Steve sighed as Mrs. Davis took the pizza box and closed the screen door behind her, disappearing into the steam. Some day, he hoped, she'd ask for more than just pepperoni.You're kidding. With that dreck? You're offering classes for creative writing and your sample, as tongue-in-cheek as it may be, is as cliche as the day is long? This has to be some kind of elaborate joke. I can't believe they're really gunning for the segment of society who have longed for an outlet through which they can write Mary Sue-filled variations on the oldest porno scenarios ever. I thought part of the creative process involved some semblance of originality. I mean, perhaps instead of pizza, the delivery boy could be bringing a shipment of live mice to the lovely MILF (who apparently lives in a steam-filled house.) Nobody's ever thought of that before, I bet!
$FOO SCHOOL OF WRITING: Turning delivery boys into authors.
And the outcome would certainly be the same as Every Other Workman Seduction story, unless you write in that the container of mice gets knocked over in a moment of passion and they all escape and run around while the couple shrieks and tries to hide under the sofa cushions.
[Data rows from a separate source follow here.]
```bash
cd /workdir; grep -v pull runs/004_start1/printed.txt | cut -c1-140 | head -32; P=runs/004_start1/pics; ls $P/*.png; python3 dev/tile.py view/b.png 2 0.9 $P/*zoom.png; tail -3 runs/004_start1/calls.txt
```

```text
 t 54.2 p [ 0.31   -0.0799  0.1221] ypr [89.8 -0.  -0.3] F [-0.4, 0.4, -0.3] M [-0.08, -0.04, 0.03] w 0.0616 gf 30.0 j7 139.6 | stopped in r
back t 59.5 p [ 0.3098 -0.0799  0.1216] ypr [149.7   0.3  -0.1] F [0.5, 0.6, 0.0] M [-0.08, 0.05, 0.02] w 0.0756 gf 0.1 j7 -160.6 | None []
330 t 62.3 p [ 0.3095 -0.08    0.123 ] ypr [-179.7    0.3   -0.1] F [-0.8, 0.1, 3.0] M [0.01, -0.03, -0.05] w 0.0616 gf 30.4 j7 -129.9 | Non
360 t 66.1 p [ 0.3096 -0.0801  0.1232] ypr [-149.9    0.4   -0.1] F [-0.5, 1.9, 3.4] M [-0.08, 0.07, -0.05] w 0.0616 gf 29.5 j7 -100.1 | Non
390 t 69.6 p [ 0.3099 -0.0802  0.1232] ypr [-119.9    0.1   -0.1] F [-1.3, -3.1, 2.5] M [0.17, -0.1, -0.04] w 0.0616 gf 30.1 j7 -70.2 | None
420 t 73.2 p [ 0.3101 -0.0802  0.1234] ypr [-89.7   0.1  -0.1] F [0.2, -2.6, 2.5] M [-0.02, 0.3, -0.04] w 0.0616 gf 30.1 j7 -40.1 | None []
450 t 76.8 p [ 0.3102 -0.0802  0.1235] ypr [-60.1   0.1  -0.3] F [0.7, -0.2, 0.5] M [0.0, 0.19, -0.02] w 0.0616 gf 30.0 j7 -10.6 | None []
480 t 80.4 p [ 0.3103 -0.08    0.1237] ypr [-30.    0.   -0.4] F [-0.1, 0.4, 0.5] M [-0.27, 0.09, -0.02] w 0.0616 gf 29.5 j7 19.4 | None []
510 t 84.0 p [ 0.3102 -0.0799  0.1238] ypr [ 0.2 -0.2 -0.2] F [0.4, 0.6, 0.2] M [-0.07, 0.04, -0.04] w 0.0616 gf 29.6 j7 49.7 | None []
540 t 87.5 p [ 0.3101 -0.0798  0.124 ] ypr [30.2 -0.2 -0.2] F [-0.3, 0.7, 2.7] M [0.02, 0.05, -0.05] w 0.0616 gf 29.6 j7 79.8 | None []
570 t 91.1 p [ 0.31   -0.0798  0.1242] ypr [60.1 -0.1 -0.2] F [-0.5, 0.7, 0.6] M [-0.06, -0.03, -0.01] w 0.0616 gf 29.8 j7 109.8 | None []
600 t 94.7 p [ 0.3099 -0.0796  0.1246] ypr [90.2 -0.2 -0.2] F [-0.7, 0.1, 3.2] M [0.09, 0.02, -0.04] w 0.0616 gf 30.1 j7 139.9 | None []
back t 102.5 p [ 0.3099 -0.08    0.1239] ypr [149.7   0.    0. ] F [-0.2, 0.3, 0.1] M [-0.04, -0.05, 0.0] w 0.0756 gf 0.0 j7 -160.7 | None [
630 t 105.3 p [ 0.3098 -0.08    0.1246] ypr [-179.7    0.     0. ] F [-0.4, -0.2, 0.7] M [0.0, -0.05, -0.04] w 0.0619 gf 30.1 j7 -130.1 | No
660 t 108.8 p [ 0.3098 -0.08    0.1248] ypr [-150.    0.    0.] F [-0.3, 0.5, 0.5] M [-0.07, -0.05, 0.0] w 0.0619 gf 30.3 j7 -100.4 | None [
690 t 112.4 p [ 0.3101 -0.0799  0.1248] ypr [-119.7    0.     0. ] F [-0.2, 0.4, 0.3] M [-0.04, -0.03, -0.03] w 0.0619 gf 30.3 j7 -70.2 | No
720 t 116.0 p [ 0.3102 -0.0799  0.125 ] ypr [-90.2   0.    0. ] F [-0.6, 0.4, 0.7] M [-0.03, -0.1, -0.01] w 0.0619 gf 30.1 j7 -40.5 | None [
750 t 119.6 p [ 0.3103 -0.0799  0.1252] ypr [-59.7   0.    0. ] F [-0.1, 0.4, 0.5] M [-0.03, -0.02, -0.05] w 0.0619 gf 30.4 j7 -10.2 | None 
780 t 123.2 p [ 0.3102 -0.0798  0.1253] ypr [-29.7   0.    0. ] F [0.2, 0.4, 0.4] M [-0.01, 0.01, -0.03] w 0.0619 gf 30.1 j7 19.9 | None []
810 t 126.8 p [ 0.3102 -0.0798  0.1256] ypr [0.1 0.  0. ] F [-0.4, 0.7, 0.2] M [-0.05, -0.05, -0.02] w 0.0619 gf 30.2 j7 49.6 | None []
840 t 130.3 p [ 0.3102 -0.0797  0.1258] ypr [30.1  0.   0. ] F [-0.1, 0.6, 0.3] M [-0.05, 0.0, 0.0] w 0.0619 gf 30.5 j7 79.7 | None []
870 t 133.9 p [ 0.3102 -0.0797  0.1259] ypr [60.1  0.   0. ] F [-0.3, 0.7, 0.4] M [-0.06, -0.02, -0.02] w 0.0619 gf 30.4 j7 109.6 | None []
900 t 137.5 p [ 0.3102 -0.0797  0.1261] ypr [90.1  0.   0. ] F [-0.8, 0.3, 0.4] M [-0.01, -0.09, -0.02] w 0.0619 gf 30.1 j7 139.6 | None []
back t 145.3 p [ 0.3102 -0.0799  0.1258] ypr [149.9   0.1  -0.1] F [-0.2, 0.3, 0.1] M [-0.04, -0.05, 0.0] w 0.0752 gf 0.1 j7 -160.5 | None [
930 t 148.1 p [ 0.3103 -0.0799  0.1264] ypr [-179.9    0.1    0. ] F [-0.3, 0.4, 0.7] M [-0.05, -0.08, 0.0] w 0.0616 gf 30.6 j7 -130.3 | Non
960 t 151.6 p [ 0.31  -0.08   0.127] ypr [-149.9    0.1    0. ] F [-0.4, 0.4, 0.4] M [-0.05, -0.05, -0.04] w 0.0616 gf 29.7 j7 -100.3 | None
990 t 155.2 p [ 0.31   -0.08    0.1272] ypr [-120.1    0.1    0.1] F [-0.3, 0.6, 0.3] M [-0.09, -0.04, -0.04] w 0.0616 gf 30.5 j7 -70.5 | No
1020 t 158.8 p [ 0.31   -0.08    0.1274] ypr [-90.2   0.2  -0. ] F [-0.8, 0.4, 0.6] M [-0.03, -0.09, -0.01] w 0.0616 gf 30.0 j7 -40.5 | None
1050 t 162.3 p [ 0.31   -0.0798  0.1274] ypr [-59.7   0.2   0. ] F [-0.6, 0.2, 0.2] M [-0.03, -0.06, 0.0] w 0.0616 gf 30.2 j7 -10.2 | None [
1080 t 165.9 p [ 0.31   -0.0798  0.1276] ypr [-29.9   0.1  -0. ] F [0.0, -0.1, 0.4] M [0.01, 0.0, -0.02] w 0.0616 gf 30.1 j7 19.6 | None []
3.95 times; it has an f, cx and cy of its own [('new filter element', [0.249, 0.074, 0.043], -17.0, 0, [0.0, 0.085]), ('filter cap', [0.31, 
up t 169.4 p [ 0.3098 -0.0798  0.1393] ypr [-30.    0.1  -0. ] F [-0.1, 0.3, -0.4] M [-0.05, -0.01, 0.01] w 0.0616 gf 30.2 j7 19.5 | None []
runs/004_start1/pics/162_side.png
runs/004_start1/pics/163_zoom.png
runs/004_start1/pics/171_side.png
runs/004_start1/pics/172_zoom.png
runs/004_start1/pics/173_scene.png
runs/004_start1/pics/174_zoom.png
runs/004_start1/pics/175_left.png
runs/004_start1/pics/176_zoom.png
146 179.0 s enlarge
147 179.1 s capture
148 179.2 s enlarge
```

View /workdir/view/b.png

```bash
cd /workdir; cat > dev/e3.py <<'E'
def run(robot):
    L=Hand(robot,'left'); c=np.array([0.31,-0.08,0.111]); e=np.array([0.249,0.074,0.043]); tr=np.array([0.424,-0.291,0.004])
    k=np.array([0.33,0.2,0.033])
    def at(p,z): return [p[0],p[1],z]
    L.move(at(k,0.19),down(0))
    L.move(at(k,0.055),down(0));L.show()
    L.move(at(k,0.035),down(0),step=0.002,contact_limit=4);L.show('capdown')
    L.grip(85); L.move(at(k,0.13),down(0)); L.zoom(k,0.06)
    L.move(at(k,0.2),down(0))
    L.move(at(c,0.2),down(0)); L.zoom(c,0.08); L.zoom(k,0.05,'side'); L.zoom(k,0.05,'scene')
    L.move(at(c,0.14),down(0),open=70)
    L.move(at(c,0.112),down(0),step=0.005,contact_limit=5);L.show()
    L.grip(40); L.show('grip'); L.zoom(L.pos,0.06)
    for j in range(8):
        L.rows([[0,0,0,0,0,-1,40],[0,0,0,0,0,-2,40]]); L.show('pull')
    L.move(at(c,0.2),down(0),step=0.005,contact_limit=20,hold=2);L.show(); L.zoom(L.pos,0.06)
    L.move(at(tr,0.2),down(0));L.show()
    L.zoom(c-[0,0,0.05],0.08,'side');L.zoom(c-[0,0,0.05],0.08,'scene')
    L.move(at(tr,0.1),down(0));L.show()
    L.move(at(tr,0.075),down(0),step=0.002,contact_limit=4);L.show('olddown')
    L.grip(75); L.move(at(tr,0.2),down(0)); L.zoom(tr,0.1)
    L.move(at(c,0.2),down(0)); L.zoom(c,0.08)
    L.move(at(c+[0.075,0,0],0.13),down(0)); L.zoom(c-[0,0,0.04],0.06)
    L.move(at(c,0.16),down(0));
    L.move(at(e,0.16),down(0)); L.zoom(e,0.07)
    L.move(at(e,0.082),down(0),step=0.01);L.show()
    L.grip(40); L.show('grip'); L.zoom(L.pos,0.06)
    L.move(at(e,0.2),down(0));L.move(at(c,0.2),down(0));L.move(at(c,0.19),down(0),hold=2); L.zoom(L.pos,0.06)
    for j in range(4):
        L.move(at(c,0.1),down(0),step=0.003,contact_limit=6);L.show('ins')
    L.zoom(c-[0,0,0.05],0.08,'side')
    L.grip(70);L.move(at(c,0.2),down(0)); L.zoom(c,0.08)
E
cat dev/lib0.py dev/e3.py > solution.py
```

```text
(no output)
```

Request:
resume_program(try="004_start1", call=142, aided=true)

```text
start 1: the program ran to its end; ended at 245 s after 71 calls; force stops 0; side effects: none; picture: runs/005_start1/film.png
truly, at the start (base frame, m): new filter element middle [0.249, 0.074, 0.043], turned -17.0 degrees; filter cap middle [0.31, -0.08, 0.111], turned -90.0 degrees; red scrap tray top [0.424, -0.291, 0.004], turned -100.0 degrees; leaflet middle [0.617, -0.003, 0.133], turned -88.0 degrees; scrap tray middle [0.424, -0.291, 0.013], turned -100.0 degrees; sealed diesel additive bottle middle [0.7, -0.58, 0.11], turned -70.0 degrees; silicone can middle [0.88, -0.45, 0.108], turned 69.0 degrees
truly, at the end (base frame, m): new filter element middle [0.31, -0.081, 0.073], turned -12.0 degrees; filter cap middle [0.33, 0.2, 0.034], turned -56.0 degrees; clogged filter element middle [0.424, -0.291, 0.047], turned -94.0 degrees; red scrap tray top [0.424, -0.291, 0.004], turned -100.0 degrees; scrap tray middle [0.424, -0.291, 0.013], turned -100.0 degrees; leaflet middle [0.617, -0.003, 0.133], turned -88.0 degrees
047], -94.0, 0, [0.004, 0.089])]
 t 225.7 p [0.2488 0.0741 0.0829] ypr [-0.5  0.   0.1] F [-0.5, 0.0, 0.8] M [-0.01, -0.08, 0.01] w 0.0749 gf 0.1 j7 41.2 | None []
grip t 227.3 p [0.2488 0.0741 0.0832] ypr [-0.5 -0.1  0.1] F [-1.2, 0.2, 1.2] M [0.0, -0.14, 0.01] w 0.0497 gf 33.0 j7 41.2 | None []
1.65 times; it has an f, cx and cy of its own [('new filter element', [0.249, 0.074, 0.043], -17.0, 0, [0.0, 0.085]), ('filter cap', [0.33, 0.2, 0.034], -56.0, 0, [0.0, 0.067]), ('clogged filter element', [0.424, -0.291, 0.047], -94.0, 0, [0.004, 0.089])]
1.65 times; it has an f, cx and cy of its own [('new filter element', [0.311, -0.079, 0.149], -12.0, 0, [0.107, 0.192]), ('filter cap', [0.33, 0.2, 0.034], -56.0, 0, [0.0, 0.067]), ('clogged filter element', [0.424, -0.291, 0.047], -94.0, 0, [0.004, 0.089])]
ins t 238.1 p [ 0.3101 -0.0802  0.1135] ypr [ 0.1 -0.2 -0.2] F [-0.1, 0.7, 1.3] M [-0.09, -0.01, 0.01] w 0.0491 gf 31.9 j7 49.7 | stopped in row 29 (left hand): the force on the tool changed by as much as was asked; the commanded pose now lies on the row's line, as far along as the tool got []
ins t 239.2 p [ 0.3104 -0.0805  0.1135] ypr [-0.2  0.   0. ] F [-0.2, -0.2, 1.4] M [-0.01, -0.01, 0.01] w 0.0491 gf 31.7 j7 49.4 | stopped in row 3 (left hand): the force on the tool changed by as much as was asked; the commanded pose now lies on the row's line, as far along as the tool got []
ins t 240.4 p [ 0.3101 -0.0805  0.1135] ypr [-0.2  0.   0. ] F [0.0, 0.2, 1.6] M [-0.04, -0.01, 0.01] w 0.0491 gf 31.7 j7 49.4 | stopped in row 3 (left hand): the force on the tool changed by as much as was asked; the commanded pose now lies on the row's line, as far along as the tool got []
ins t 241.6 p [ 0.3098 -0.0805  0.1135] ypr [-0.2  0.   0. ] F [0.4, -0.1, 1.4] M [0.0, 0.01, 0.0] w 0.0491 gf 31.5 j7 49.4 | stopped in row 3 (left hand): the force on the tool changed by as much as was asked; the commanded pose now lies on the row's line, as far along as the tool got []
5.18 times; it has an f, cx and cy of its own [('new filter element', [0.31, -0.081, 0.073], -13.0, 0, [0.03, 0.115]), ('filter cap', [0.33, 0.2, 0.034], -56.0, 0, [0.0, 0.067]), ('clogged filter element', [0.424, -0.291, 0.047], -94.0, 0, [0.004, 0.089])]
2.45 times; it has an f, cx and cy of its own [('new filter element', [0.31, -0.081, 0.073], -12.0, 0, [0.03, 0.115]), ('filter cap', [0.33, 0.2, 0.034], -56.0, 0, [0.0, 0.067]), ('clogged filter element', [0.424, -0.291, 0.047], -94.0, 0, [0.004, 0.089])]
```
Meanwhile, Henry Kissinger shows up with several cats, which he lets loose in the house. The cats catch and eat every mouse and then run out the door. Kissinger makes his own exit as well, but not before wishing the extramarital couple good luck (and also off-handedly apologizing for bombing Cambodia while he's at it.) Once the love scene is over, it is revealed that the mice in this story were an allegory for Christ.
There we go. Now there's something you can stick on the T. I'm sure you have other ideas, too, where one could stick it.
Now if you'll excuse me, I'm off to write a story about a very nice call center worker who gets stuck in an elevator with Nicole Kidman and the heating system goes haywire and it gets really hot so they have to remove a lot of clothing and lie down on the floor together.